Bolivia
Gobierno y oposición ratifican sus posiciones en Bolivia
Miles de campesinos que participaron el sábado en los festejos organizados por el gobierno en La Paz iniciarán hoy lunes en sus respectivas comunidades la campaña para aprobar el proyecto de Constitución en el referéndum previsto para el primer semestre del 2008.
En cambio, en Santa Cruz, Tarija, Beni y Pando comenzó a su vez la campaña para aprobar, también en consultas populares, los estatutos autonómicos presentados en concentraciones multitudinarias de rechazo al proyecto oficial de reforma constitucional.
Como pocas veces en la historia boliviana, los actos de la víspera en La Paz y en el interior dejaron en evidencia las posiciones políticas contrapuestas de los habitantes de las ciudades que pretenden la autonomía y de los movimientos sociales y campesinos.

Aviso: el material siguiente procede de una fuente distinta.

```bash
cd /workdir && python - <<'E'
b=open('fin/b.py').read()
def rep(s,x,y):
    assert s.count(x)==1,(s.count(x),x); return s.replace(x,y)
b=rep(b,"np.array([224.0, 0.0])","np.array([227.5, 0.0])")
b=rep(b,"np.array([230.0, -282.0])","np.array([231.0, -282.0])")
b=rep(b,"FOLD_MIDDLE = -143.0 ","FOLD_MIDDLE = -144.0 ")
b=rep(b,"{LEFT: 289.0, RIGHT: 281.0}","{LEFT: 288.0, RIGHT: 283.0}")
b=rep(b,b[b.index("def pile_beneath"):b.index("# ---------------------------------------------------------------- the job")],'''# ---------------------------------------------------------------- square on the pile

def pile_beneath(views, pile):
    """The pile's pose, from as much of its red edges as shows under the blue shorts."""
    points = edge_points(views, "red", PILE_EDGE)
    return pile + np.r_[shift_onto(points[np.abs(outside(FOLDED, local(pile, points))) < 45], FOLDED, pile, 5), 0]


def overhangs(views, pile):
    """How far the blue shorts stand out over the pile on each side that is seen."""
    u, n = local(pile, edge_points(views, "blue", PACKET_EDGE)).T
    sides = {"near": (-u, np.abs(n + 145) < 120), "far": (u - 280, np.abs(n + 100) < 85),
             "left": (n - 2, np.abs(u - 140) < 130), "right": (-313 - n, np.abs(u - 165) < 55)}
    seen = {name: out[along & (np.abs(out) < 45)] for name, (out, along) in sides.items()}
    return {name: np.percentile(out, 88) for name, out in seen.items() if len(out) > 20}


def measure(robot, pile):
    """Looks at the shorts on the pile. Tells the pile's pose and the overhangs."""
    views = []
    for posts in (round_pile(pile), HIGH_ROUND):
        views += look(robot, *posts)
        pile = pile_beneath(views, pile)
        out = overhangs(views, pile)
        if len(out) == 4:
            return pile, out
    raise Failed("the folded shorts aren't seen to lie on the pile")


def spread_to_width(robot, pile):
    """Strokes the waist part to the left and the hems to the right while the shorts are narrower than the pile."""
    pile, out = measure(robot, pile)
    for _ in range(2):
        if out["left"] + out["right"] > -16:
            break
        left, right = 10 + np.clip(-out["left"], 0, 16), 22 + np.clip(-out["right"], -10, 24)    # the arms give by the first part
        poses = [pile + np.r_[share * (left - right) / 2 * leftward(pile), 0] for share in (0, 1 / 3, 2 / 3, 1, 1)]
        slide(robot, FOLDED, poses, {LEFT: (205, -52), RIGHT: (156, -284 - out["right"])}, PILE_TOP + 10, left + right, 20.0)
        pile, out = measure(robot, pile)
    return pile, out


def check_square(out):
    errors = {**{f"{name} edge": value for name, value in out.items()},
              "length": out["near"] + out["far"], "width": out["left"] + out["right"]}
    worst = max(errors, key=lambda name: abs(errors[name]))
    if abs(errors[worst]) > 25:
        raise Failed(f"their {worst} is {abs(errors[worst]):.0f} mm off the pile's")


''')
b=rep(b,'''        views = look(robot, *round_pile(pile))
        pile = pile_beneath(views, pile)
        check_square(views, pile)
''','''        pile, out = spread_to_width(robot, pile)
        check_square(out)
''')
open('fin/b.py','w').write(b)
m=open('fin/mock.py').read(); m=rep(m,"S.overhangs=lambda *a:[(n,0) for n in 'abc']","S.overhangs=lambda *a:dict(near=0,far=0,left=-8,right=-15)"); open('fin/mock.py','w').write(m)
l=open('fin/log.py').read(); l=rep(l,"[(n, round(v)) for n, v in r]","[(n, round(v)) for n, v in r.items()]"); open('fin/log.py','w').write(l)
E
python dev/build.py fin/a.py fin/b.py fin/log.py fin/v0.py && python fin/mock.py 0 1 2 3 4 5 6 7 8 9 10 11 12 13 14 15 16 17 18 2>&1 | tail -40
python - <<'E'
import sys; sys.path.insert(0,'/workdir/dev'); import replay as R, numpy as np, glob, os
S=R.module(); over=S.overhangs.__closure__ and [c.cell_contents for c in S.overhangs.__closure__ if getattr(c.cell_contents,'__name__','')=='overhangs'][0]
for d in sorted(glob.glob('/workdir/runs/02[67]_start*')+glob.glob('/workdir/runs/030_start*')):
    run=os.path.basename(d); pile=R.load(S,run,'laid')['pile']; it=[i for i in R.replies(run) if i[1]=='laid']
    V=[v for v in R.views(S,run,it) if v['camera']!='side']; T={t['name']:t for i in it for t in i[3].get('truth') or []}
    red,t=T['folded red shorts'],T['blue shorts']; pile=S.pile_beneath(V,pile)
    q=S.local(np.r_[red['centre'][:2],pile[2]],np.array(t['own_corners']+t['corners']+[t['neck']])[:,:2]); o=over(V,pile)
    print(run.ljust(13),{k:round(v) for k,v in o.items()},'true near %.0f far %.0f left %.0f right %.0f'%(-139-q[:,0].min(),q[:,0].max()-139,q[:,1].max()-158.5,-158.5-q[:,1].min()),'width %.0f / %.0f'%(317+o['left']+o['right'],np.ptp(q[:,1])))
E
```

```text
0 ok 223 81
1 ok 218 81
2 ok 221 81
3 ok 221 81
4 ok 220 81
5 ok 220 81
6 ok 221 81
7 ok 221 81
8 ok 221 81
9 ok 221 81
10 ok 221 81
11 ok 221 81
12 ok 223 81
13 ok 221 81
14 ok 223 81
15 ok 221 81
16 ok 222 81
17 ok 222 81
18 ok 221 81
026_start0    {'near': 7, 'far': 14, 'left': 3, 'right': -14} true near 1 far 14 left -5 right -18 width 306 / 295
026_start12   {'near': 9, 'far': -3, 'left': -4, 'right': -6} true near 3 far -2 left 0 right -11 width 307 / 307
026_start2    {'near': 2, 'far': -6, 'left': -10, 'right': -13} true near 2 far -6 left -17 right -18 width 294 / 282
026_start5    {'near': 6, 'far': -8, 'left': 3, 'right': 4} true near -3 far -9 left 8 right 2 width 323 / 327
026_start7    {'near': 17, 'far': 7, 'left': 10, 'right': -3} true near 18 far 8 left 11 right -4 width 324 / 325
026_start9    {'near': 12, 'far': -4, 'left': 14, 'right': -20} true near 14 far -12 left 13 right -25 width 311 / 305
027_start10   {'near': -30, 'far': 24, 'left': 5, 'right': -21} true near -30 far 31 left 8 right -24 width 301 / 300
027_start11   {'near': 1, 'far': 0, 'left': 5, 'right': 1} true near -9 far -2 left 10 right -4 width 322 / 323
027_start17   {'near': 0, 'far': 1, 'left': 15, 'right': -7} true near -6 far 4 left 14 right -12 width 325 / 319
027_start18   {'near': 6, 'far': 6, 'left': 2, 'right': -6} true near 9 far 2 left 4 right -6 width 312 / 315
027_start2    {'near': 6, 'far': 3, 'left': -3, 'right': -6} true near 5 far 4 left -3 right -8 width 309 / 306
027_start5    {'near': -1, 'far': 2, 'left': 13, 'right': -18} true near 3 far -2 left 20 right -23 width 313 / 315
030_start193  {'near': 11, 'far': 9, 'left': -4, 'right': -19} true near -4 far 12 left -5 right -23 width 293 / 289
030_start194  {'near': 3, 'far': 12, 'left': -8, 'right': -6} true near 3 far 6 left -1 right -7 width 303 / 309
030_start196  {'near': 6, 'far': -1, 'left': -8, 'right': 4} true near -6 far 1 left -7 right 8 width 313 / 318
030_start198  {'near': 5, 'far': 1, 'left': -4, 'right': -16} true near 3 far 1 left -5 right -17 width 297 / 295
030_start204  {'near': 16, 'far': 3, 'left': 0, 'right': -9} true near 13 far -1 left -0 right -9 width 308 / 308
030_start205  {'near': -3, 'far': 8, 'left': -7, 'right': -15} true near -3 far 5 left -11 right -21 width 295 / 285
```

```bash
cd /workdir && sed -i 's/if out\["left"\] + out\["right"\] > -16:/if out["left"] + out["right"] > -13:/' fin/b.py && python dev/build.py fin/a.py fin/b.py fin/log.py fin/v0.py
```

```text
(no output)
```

El presidente Evo Morales denunció ante sus simpatizantes que “algunos están golpeando las puertas de los cuarteles”, pero se declaró “segurísimo de que los militares no los van a escuchar”.
Por las dudas, Morales amenazó a hipotéticos golpistas que terminarán junto “a (Luis) García Meza en Chonchocoro”, el ex militar que cumple condena a 30 años en el principal penal del país.
En La Paz, el gobierno convocó a miles de campesinos y organizaciones sociales que desfilaron durante cuatro horas antes de concentrarse en la plaza principal, que llenaron totalmente, para la entrega del proyecto de Constitución.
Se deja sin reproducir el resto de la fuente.